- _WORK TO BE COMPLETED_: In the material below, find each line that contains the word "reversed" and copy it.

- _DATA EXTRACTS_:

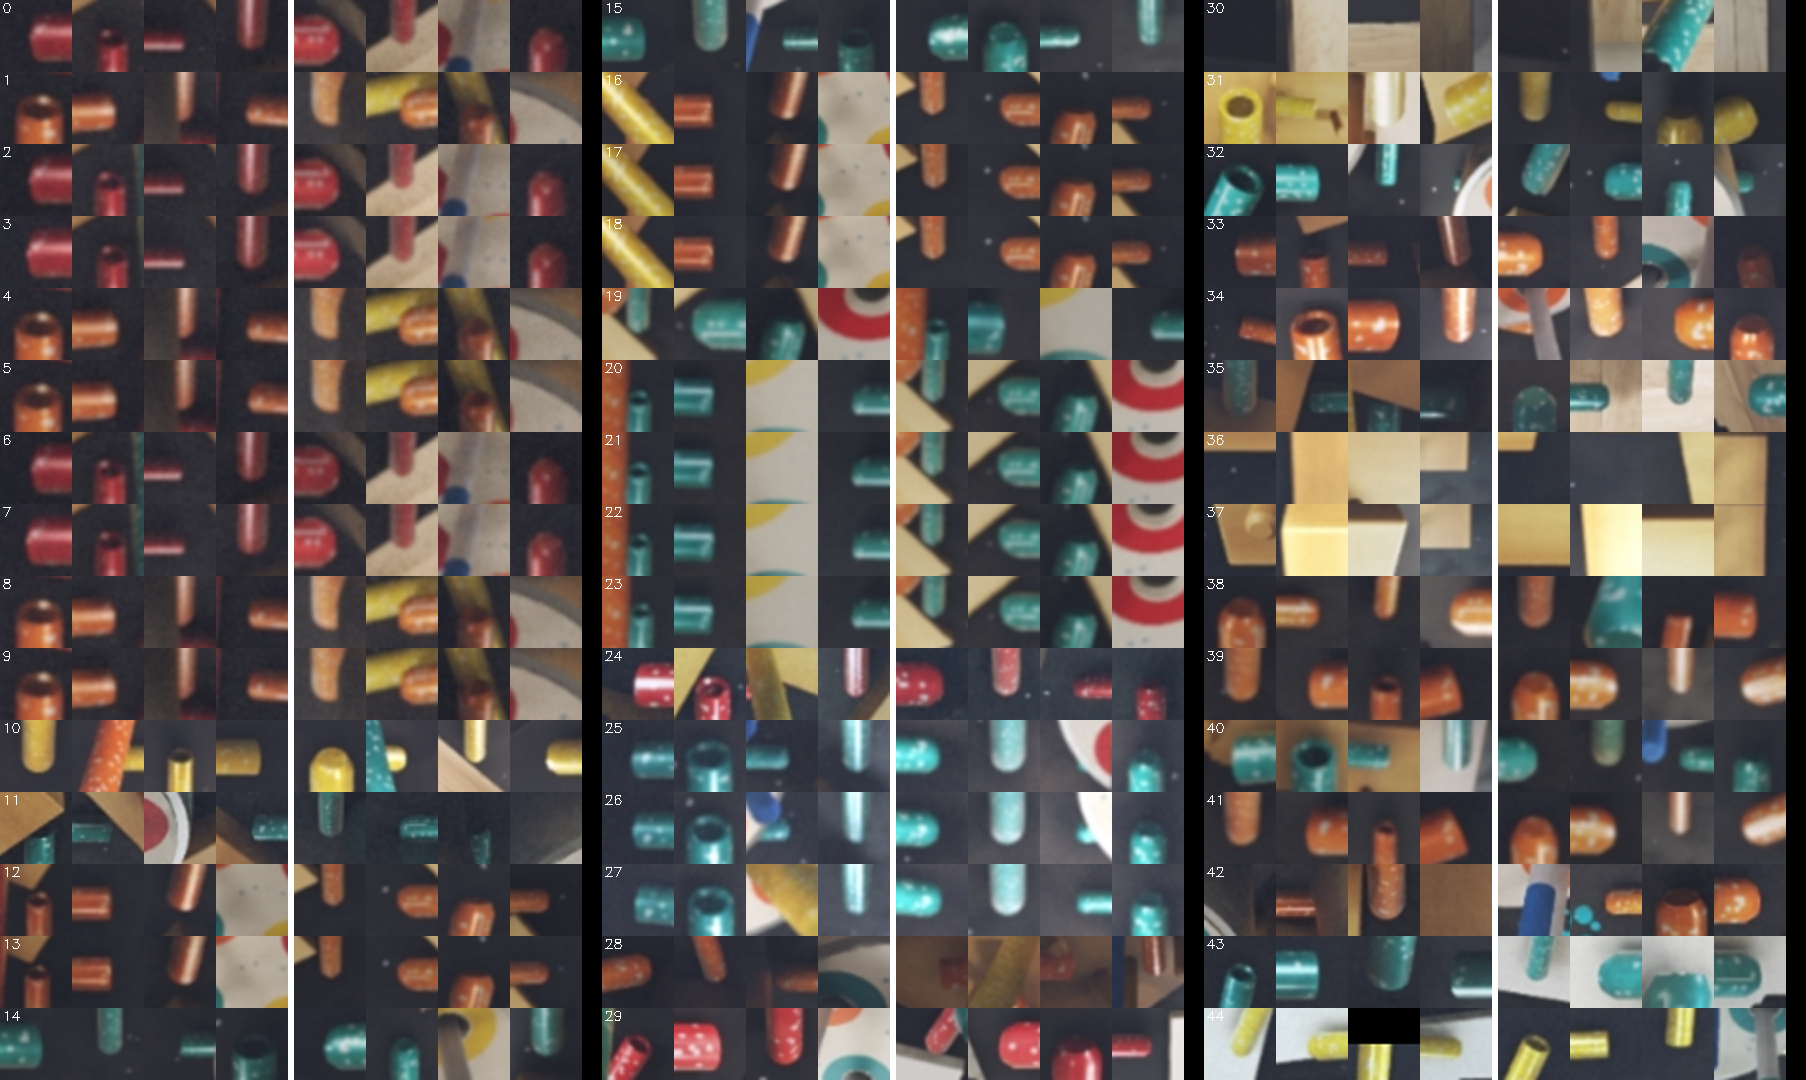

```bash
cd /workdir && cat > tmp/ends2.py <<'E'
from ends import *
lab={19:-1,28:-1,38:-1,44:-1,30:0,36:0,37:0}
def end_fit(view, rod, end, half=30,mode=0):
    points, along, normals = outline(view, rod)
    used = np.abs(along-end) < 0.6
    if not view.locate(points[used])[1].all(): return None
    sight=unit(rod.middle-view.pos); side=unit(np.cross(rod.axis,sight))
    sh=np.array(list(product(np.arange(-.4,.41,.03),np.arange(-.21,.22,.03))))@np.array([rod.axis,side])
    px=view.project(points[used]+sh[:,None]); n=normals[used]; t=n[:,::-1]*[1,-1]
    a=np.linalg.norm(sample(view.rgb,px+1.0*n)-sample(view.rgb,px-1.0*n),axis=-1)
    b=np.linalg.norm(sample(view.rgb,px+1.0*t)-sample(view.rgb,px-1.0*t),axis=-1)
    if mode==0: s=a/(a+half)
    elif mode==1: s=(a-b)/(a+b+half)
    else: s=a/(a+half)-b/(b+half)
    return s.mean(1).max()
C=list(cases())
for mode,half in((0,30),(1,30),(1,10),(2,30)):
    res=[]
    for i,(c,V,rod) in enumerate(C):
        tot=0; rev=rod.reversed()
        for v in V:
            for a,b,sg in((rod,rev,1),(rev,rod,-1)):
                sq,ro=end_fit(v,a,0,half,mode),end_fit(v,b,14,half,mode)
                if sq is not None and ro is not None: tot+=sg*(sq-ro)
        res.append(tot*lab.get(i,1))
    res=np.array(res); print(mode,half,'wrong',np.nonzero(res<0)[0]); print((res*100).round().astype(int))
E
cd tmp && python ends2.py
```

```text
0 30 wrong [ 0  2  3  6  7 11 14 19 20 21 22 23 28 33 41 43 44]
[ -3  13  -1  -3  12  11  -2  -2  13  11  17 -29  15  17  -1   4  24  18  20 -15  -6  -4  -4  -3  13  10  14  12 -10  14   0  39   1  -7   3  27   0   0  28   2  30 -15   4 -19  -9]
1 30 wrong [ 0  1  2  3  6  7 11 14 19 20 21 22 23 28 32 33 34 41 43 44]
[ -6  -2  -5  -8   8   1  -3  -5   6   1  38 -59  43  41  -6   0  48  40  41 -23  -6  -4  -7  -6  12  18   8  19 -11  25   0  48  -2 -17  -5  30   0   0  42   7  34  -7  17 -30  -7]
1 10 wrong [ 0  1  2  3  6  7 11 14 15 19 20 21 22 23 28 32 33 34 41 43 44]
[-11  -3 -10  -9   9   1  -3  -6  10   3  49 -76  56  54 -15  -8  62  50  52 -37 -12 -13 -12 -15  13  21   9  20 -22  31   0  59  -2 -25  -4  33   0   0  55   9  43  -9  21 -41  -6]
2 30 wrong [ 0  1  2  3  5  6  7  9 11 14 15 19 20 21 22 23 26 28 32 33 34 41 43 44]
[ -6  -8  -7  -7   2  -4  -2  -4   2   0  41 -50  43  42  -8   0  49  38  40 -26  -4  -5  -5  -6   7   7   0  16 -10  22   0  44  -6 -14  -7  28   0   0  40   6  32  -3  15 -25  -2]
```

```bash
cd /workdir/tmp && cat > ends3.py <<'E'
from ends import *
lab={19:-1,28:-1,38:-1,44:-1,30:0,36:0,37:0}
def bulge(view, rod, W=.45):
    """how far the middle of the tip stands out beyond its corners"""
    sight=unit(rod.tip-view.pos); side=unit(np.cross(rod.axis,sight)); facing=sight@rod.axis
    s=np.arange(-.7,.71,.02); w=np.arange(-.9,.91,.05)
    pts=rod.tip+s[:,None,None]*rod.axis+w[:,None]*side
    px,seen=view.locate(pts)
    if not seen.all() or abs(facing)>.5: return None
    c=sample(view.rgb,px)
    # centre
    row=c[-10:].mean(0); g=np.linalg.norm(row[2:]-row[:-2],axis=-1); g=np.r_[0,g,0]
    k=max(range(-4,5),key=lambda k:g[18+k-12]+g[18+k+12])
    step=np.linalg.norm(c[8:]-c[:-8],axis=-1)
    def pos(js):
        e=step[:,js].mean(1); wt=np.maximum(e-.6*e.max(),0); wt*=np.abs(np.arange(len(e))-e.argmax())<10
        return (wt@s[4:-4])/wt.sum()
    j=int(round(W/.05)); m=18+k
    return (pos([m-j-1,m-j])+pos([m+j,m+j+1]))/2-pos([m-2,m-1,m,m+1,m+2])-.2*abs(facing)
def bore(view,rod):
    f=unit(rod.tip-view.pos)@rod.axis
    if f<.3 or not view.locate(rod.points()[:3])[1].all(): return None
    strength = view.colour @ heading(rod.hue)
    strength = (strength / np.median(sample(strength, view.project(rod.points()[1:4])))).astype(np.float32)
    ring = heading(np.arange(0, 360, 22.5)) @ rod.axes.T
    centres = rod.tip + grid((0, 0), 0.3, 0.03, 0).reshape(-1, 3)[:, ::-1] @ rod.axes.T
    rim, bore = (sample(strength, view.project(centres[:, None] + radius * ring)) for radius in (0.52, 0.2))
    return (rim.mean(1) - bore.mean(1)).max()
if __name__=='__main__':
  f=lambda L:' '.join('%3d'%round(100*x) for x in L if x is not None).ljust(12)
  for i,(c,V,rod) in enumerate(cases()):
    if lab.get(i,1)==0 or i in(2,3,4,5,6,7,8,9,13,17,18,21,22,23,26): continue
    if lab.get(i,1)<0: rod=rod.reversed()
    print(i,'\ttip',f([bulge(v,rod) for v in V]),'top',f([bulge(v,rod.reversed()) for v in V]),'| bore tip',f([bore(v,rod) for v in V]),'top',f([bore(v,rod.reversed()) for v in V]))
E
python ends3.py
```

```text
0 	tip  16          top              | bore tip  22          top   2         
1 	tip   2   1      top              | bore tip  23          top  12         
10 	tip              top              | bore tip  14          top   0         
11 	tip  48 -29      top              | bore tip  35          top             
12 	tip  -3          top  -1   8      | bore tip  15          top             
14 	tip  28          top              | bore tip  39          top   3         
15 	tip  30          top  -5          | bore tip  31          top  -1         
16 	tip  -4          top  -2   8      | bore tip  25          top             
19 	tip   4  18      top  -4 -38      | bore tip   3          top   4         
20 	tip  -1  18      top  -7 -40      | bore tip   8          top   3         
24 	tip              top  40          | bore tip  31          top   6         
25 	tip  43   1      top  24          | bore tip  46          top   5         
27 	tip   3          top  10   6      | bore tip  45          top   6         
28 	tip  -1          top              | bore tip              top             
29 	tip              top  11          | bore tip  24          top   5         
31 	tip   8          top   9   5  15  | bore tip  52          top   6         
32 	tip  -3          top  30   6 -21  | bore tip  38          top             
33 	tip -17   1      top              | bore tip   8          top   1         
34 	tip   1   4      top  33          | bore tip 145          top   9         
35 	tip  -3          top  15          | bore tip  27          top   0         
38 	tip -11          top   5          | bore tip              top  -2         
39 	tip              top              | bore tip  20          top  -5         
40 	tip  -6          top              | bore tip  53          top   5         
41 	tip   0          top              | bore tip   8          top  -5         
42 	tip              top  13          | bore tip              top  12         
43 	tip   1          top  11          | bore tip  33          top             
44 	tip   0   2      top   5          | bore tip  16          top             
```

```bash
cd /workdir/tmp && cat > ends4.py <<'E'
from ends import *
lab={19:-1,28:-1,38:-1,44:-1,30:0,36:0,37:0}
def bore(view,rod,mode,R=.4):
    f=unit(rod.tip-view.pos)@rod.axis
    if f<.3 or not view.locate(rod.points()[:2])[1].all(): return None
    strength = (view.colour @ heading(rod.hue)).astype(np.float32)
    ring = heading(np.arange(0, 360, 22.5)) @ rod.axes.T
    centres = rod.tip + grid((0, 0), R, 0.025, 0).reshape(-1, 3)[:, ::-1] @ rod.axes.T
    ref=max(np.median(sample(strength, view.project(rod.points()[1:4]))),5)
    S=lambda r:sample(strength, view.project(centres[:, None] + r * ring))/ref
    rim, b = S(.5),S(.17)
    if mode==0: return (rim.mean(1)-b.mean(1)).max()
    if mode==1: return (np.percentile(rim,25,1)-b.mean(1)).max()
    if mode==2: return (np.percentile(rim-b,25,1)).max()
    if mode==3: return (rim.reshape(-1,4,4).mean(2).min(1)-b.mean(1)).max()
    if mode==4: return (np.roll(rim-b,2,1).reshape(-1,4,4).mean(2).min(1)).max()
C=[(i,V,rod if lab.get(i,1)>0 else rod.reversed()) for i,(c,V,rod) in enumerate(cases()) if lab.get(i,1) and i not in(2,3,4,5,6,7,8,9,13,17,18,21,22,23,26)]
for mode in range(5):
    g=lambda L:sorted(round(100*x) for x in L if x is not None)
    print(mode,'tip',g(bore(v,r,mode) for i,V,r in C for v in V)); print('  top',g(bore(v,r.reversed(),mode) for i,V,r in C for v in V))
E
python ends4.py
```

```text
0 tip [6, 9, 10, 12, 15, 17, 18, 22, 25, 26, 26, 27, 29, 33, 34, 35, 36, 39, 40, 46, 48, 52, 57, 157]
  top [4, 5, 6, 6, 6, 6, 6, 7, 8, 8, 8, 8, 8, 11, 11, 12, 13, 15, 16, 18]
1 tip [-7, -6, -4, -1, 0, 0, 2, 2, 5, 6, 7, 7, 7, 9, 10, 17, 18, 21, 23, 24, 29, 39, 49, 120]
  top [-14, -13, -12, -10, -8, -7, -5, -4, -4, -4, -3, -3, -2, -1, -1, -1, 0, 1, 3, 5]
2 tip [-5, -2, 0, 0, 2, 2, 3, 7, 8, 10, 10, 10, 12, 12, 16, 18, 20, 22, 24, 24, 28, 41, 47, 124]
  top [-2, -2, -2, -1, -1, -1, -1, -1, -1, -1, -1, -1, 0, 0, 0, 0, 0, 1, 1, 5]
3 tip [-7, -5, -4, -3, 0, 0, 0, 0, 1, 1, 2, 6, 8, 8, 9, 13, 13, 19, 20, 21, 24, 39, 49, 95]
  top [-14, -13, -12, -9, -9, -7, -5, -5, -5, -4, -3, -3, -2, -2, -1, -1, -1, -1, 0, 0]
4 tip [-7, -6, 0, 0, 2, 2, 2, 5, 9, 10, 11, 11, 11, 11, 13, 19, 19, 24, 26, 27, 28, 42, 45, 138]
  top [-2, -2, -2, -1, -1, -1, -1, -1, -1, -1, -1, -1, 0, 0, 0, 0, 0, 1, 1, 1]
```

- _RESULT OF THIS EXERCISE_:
        tot=0; rev=rod.reversed()
    if lab.get(i,1)<0: rod=rod.reversed()
    print(i,'\ttip',f([bulge(v,rod) for v in V]),'top',f([bulge(v,rod.reversed()) for v in V]),'| bore tip',f([bore(v,rod) for v in V]),'top',f([bore(v,rod.reversed()) for v in V]))
C=[(i,V,rod if lab.get(i,1)>0 else rod.reversed()) for i,(c,V,rod) in enumerate(cases()) if lab.get(i,1) and i not in(2,3,4,5,6,7,8,9,13,17,18,21,22,23,26)]
    print(mode,'tip',g(bore(v,r,mode) for i,V,r in C for v in V)); print('  top',g(bore(v,r.reversed(),mode) for i,V,r in C for v in V))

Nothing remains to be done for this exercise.